Courtesy of The Smithsonian
February 17, 2010
Ah, the homeowners association, which dictates everything from the shape of your shrubs to the color of your house. Such meticulously planned communities are generally thought to be a modern phenomenon, but a recent archaeological excavation near England’s Hamme-on-Rye unearthed a 14th-century document that suggests otherwise:
|A covenant set to hand this Twelfth Day of June in the year of our Lord 1365 between the Manor by the Meadow Association of Freeholders and the owner in fee
symple. Whereas the owner hath entered into this covenant in order to enjoye the especial liffestyle offered by the Manor and to avoid all unnecessary discord, the owner doth hereby acknowledge and acquiesce to certaine rules to ensure the faithful and serene enjoyment of the properties hereby governed, to
Colour Of Abode
In the interests of achieving a pleasing harmony and a clene appearance for the community, the colour of the exterior of each abode shall not be changed without
leve. If leve be granted, the abode may then be peynted only with one of the following
colours: riverbed clay grey, cow dung brown or farm field burnt umber.
A balliff charged with keeping the peace is authorized to settle disputes both publick and
domestick. Manor hath further entered into contract with the Guild of Sorcerers to provide 24-hour, state-of-the-arte security to ward off the predations of trolls, hobgoblins and Frenchmen.
The homeowners association is thought to be a modern phenomenon, but a recent archaeological excavation near England suggests otherwise.
Each abode shalt be provided with an exterior barrel. Said barrel must be kept full of water to assist in the dousing of fires whether started by the hand of man or mouth of dragon. Barrel water must not be used for drinking, bathing infants or drouning witches.
Manor hath provided torches throughout the community for the convenience of all. However, all torches must be extinguished by curfew and not reignited until the following dusk so as not to obscure viewing of God’s celestial firmament.

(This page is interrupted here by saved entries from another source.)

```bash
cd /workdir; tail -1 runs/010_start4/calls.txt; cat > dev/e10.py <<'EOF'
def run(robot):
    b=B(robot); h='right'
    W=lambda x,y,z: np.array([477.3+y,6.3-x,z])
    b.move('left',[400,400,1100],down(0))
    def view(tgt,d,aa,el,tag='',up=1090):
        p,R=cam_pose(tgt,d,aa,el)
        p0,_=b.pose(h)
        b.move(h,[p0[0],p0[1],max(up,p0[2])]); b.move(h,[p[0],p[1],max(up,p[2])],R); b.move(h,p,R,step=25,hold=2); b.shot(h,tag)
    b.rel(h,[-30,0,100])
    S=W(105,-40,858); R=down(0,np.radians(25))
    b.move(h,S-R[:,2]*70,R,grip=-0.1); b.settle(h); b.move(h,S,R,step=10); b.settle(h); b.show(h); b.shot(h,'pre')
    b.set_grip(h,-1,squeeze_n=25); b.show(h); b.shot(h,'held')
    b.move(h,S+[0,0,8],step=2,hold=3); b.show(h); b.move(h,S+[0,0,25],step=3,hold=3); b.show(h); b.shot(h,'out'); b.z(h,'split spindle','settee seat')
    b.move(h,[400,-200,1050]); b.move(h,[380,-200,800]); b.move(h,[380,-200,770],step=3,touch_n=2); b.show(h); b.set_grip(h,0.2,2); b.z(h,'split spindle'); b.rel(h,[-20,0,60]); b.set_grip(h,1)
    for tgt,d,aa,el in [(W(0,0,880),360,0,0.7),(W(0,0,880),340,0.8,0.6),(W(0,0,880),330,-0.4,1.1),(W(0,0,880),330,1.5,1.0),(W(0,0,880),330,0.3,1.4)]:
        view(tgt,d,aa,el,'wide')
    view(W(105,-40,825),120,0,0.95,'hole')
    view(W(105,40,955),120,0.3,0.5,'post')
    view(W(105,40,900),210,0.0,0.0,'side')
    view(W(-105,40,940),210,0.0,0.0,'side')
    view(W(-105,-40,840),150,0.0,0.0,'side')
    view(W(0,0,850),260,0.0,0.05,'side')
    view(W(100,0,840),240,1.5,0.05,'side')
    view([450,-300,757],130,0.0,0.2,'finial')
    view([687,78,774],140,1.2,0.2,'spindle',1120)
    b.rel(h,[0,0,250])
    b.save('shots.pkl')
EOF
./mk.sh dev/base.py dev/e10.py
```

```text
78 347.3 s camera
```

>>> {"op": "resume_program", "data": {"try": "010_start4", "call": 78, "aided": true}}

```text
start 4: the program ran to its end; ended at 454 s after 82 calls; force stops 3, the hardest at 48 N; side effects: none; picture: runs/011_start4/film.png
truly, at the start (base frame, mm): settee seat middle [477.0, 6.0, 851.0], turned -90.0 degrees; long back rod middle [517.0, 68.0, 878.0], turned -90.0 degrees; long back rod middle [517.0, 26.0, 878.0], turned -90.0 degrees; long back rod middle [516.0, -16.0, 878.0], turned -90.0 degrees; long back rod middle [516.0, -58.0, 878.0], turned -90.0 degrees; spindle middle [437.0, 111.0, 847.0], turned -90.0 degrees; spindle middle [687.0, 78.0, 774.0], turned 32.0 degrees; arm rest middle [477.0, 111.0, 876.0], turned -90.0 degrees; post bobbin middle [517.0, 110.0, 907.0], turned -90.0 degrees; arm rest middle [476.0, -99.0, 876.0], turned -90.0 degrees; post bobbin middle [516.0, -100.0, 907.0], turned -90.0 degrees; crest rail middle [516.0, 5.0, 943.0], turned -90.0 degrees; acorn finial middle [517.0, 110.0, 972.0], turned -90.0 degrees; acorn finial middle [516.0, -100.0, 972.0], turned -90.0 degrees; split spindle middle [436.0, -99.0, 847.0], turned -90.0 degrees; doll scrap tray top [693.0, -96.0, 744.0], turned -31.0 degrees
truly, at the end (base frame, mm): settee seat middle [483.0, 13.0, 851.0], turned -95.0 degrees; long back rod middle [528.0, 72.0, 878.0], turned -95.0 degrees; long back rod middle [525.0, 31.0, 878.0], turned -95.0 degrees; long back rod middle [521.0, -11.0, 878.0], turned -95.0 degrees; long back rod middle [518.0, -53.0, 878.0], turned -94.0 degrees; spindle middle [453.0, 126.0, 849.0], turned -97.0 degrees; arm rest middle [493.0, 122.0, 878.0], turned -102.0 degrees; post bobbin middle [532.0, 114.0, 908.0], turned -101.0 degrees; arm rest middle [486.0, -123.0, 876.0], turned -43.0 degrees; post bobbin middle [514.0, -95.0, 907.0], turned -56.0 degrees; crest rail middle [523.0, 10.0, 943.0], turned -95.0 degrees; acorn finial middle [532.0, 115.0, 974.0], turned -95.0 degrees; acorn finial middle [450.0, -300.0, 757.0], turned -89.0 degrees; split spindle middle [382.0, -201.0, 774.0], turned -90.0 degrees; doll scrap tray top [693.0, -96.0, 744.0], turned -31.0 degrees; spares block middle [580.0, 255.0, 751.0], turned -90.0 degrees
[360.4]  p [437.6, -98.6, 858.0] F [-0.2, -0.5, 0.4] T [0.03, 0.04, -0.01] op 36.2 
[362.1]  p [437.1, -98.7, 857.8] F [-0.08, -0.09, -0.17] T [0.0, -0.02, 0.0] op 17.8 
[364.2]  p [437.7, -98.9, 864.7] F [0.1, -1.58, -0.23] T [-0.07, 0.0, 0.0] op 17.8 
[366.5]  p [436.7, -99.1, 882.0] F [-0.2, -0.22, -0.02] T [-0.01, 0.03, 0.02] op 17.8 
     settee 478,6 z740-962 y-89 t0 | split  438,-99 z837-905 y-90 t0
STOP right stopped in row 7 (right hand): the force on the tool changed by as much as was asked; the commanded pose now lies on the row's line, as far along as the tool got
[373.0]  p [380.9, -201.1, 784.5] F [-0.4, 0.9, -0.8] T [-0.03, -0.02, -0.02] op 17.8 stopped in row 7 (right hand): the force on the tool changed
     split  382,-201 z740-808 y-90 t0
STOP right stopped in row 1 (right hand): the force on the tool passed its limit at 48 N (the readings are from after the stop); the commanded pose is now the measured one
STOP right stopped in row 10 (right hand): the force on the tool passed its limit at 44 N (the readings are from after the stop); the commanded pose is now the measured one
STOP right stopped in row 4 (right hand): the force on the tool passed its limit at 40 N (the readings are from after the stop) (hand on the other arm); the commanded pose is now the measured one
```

Manor doth operate a clinic at the barbershoppe to provide physic and the healing artes to all residents. Bledeing, leeches and the treatment of excess humours are available upon request. Herbes and medicines will be administered to those possessed of the supplementary potion plan. (Please note that neither exorcism nor treatment for curses is available on site.)
No owner is permitted to conduct a pryvat enterprise on the premises, whether as taverne keeper, trader in holy relics or seller of used oxcarts. Exceptions may be made for brewers and alchemists willing to share 30 percent of their production with the Association.
The owner shalt be permitted a garden wherein the following vegetables may be planted: oynouns, gourdes, garlec, lekes, letys and caboches. In addition, owners may cultivate herbes such as belladonna, nightshade and henbane for personal use—though the sale of such herbes is prohibited, owing to their properties for causing fevered hallucinations of the brain.
Manor shalt provide weekly entertainment at the Commons on behalf of all residents. Forthcoming events include a joust tournament, the Hamme-on-Rye performance of “Punch & Judy Fight in the Crusades,” the observational humour of the stand-up Jester, Otto the Corpulent, and an elucidating lecture by Sir Charles Wentworth, founder and co-chair of the Flat Earth Society.
Refuse shalt be removed on every Tuesday and Thursday. Homeowners should throw any mullok and other unwanted materials out of their windows to the footpath below. Barrels are available near the Commons for the recycling of parchment and chainmail.